Hint: The definition of standard state conditions specifies 1 atm of pressure, that liquids and gases be pure, and that solutions be at 1 M concentration. Temperature is not specified, although most tables compile data at 25 degrees C (298 K).

Complete step by step answer:
To know which of the following options have zero standard enthalpy of formation at 298K, we will consider each option one by one.
Considering option (A), $B{{r}_{2}}(g)$. Bromine is not gas at room temperature.

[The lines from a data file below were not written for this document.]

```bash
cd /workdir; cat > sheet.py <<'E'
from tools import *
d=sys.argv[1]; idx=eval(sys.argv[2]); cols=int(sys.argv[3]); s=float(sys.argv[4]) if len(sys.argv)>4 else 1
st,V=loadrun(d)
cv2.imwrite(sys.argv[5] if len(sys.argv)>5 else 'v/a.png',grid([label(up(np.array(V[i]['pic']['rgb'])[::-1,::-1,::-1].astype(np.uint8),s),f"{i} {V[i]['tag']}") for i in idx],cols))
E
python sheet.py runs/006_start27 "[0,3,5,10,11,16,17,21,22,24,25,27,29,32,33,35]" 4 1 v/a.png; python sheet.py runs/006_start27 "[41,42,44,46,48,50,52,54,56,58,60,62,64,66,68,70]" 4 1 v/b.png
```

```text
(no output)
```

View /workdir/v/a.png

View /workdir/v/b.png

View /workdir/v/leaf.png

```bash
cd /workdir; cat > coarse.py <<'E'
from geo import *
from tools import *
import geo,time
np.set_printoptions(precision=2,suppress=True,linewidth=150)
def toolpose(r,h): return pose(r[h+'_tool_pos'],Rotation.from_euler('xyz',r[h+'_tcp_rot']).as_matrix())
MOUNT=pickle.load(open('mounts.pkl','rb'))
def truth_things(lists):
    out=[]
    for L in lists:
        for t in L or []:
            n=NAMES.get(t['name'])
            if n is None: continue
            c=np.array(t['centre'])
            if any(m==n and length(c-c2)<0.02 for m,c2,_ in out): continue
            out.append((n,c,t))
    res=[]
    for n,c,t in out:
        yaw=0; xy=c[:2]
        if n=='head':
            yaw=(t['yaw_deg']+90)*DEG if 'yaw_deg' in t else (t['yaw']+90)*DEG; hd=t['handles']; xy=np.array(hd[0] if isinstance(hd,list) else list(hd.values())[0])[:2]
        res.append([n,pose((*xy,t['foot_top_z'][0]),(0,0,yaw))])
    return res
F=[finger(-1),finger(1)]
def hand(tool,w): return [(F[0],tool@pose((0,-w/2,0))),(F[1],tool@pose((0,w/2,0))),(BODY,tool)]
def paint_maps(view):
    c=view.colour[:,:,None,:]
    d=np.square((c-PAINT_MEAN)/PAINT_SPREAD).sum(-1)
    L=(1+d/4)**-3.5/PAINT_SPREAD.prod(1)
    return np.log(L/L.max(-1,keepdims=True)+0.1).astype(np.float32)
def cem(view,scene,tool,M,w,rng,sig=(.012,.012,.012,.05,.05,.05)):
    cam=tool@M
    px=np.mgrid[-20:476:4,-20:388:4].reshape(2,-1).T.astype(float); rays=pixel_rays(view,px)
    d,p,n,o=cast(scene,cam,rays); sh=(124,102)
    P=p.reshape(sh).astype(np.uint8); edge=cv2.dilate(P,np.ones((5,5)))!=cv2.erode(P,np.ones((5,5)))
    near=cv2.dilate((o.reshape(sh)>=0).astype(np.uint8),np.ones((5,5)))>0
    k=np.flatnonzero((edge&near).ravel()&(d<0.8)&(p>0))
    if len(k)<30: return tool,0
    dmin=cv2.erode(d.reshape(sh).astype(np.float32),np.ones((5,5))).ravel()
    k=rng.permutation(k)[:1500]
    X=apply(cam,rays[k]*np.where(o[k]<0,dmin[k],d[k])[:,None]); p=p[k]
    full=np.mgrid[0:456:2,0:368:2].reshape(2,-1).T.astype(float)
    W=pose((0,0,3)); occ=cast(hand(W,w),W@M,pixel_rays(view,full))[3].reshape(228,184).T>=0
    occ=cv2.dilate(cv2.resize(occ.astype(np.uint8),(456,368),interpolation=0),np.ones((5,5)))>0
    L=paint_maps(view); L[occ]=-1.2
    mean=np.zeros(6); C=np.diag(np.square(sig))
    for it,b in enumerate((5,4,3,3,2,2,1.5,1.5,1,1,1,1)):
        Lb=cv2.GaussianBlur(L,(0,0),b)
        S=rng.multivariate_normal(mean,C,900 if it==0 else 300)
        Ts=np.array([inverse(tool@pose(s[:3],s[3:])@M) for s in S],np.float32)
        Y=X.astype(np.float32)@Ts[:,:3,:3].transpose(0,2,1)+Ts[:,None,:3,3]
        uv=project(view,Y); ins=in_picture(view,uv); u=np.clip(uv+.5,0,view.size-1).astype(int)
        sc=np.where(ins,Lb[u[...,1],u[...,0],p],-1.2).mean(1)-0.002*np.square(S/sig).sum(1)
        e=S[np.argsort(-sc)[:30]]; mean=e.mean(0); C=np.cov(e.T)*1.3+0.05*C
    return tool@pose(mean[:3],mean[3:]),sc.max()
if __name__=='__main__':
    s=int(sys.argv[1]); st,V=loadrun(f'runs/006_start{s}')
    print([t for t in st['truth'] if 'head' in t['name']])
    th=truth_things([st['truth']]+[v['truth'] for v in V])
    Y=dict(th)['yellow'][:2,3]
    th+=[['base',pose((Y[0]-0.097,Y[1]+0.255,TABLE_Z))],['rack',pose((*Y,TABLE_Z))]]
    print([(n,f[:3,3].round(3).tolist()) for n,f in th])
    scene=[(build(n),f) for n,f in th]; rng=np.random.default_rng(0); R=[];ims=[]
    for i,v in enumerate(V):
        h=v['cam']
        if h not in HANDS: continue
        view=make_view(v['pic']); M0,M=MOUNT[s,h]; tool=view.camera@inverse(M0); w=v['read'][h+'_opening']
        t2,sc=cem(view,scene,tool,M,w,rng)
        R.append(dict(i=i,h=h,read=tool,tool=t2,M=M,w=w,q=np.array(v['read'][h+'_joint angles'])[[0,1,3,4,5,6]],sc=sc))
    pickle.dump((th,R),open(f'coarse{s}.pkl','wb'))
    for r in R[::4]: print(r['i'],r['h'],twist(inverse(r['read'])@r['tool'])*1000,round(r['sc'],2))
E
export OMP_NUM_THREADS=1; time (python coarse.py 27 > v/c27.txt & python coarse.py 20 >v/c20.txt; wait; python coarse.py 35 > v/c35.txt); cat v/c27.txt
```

It is in liquid form at 298K. Boiling point of Bromine is 331.8K, it will be gas above this temperature, therefore, its standard enthalpy of formation at 298K will not be zero.

Considering option (B), $C{{l}_{2}}(g)$. Chlorine is gas at room temperature. Boiling point of Chlorine is 238.96K. Therefore, its standard enthalpy of formation at 298K will be zero.

Considering option (C), ${{H}_{2}}O(g)$. Water is not gas at room temperature. It is in liquid form at 298K. Boiling point of Water is 373K, it will be gas above this temperature, therefore, its standard enthalpy of formation at 298K will not be zero.

Considering option (D), $C{{H}_{4}}(g)$. Methane is gas at room temperature. But its standard enthalpy of formation is in negative and not zero.
So, the correct answer is “Option B”.

Note: The standard enthalpy of formation is a measure of the energy released or consumed when one mole of a substance is created under standard conditions from its pure elements. STP stands for Standard Temperature and Pressure. It is defined to be 273 K (0 degrees Celsius) and 1 atm pressure (or 105 Pa).